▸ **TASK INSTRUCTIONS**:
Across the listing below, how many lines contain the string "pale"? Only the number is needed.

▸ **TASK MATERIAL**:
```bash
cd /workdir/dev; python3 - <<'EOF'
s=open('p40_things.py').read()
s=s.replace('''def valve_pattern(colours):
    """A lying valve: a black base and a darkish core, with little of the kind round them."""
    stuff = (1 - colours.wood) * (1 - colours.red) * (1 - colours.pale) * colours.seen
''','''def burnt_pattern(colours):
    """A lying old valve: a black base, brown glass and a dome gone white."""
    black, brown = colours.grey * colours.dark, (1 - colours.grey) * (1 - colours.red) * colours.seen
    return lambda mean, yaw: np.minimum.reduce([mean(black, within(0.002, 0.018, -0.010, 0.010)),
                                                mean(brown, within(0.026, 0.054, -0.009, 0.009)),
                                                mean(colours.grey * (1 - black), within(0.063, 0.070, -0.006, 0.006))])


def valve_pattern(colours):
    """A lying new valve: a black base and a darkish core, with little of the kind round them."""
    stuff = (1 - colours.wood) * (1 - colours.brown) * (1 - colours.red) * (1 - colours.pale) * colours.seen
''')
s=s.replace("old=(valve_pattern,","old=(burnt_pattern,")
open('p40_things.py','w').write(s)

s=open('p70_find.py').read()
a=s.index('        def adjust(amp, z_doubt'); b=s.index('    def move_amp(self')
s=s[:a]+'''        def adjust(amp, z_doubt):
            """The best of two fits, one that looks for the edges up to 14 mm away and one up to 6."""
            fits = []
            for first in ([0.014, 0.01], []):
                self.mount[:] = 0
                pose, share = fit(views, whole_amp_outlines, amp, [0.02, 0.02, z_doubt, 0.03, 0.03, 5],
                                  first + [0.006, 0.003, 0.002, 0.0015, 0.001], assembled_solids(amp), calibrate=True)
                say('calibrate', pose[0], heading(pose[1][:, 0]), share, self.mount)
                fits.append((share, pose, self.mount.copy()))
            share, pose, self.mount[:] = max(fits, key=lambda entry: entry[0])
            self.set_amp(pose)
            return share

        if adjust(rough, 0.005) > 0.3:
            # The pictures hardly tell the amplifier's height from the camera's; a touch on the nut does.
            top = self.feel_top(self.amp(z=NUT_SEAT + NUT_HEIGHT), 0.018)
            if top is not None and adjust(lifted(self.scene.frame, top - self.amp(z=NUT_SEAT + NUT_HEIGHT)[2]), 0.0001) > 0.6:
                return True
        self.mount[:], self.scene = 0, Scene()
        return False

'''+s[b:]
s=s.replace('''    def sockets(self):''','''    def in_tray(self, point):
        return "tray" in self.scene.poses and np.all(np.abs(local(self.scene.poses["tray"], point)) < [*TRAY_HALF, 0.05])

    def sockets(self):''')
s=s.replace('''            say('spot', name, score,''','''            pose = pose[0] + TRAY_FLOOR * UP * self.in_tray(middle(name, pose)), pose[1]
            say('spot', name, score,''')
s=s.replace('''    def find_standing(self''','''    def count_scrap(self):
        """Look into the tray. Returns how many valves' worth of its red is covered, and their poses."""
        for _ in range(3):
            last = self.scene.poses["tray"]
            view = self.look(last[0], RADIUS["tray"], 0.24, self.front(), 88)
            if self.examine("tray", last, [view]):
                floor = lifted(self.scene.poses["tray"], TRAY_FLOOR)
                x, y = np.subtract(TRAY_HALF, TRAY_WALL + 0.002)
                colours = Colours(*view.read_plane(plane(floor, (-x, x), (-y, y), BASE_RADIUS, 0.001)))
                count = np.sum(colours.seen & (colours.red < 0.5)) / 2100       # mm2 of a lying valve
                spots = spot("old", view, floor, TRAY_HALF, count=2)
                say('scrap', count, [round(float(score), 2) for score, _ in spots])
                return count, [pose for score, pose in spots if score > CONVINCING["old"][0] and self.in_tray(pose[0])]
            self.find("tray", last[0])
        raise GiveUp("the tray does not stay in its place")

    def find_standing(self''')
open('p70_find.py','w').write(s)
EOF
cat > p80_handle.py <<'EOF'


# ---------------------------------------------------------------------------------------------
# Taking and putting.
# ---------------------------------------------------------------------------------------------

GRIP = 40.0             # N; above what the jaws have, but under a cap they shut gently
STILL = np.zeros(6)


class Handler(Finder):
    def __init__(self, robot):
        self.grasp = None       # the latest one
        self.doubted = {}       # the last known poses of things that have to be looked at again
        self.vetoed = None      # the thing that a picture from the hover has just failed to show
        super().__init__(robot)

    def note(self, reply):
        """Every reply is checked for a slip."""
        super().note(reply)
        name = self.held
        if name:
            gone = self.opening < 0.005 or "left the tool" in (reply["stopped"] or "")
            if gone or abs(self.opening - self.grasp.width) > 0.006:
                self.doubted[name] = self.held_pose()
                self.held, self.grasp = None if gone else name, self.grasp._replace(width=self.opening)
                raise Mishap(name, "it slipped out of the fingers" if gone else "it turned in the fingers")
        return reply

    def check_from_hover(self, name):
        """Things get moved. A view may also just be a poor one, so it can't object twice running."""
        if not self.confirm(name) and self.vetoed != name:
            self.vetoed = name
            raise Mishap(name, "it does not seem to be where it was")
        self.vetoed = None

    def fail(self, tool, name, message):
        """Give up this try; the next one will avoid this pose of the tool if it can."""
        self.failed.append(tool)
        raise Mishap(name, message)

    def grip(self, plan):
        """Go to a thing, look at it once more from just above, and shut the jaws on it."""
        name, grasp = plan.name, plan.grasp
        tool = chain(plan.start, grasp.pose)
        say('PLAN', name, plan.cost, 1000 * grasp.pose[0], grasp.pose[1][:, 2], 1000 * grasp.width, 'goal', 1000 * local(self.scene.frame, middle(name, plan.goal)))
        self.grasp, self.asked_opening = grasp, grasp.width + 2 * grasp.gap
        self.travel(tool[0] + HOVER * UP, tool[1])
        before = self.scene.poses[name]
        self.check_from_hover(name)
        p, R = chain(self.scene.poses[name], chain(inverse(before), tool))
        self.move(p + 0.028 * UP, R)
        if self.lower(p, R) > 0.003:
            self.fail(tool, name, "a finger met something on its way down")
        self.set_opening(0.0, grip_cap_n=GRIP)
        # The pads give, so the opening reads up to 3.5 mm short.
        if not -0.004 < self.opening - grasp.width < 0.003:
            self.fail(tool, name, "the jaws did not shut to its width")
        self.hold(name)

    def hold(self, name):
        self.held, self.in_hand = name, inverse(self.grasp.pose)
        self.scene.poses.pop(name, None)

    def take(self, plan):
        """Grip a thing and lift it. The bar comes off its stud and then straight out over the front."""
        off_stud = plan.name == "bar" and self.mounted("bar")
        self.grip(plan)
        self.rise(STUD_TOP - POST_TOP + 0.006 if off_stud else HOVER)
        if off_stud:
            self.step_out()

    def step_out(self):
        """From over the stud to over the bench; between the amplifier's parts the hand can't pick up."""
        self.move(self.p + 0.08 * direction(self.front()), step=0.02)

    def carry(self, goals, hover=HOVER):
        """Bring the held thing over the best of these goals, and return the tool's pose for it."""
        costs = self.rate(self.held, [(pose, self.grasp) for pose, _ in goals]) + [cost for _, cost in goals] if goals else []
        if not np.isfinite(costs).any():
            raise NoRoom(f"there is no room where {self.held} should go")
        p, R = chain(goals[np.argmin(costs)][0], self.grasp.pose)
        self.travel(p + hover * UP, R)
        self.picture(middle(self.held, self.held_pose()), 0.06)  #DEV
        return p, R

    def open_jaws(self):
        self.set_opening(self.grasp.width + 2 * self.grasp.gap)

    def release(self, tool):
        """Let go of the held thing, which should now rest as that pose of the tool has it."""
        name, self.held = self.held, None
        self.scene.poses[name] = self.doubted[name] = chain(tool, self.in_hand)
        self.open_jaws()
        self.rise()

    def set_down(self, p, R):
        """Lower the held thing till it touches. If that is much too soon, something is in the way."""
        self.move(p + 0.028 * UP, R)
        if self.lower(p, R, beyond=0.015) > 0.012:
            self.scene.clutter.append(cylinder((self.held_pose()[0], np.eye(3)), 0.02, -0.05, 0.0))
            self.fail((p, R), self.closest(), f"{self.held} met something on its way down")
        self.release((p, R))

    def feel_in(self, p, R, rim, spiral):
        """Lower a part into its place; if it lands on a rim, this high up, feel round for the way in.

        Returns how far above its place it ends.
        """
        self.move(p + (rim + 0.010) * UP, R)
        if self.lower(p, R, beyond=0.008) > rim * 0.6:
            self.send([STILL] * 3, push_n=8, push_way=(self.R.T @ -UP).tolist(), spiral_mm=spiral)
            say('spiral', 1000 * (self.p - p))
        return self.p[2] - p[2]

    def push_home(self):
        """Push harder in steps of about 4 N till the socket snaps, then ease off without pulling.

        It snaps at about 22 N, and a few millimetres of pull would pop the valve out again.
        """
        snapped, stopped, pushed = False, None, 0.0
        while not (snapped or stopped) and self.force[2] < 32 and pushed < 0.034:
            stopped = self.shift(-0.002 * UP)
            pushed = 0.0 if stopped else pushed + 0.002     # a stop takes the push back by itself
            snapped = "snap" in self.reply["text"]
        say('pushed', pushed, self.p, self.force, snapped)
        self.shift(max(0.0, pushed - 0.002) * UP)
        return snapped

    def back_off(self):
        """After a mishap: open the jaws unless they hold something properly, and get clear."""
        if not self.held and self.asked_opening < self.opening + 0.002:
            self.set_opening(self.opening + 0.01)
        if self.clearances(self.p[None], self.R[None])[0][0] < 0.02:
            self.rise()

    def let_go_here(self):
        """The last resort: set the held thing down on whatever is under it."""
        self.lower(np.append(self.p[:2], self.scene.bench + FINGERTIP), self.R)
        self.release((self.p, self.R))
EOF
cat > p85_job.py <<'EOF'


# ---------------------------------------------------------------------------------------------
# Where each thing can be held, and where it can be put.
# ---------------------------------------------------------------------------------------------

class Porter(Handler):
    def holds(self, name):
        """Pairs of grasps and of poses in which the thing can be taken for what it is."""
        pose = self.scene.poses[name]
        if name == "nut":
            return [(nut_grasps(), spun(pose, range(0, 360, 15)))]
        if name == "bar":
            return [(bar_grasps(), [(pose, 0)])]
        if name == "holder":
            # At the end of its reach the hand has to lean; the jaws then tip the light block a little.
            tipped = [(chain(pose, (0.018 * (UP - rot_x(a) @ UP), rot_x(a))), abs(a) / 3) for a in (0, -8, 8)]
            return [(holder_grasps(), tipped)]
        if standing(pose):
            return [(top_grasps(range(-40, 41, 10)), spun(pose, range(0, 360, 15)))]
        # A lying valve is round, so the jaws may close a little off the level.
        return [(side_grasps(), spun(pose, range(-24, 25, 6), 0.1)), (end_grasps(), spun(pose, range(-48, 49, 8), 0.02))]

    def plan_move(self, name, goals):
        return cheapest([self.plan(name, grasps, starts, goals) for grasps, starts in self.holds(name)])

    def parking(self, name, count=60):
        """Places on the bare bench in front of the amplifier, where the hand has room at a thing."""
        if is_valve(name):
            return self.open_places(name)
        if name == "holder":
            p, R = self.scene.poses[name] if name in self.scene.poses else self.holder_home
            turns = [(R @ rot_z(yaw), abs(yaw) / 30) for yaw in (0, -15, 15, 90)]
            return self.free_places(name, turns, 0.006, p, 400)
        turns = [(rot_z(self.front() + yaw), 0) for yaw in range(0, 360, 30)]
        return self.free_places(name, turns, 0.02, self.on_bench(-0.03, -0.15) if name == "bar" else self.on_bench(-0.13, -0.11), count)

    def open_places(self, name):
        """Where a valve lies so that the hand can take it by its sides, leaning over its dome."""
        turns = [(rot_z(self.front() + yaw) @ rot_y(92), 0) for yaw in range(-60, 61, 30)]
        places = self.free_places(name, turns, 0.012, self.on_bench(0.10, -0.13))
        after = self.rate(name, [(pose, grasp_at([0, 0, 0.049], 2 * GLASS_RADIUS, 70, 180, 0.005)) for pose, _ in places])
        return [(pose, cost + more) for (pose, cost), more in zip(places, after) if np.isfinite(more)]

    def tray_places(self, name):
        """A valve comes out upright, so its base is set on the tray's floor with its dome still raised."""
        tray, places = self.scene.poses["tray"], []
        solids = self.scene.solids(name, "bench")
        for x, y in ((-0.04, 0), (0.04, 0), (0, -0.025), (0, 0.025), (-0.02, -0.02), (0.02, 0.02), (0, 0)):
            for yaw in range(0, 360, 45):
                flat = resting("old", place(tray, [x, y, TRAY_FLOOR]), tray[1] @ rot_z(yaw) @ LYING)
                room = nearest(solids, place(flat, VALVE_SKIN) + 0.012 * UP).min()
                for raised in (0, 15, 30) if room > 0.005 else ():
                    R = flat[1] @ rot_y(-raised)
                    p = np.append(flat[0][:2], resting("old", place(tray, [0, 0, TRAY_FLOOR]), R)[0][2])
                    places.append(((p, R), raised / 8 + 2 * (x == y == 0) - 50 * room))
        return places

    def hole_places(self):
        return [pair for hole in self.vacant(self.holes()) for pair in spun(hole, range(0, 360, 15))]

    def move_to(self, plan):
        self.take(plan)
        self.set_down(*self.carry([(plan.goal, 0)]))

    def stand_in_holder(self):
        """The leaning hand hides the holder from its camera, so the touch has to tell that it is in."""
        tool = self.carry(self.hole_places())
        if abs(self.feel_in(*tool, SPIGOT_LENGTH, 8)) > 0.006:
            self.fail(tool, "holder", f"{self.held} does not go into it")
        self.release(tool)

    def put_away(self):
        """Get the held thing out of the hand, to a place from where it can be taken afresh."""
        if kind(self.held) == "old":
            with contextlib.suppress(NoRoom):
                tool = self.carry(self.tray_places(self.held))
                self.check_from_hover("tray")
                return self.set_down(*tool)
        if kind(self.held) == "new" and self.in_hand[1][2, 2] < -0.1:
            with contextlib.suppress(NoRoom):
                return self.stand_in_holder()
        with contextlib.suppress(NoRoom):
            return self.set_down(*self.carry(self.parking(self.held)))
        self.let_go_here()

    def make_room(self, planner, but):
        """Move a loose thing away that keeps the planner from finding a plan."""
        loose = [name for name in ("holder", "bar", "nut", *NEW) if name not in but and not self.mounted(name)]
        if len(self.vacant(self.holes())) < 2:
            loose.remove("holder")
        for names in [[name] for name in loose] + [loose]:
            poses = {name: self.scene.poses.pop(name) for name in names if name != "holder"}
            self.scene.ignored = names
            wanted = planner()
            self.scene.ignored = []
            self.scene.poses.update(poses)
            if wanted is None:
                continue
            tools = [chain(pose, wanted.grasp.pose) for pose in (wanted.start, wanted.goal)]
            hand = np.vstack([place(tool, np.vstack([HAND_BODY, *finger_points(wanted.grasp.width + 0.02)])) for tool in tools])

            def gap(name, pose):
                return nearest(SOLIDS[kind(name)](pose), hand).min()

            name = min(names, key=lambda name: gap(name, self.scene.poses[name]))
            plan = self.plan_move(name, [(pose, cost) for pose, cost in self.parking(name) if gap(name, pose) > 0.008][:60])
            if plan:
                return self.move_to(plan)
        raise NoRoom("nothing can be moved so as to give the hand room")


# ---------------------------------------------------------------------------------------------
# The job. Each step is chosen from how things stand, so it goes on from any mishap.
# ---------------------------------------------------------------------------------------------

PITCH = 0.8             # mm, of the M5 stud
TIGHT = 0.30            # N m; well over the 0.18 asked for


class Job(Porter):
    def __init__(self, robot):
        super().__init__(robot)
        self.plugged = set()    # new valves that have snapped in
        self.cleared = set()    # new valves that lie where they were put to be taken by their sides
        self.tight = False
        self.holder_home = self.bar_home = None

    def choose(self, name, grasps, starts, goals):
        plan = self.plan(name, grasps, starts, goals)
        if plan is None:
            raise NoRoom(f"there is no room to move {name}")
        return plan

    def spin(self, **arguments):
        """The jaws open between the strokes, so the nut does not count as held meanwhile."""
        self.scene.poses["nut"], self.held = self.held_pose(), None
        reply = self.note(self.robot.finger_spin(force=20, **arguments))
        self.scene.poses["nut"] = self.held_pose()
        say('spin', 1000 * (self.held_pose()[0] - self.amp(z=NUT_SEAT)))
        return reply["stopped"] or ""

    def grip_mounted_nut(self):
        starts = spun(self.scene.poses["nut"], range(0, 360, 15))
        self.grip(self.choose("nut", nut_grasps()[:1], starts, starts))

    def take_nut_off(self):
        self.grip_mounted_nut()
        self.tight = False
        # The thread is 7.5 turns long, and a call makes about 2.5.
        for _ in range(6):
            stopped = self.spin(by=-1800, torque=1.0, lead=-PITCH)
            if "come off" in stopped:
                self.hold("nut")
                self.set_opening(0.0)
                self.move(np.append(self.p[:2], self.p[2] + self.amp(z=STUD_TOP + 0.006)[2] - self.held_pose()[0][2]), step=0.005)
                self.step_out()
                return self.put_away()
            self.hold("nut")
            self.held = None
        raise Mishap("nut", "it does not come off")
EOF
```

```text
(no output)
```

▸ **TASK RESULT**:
2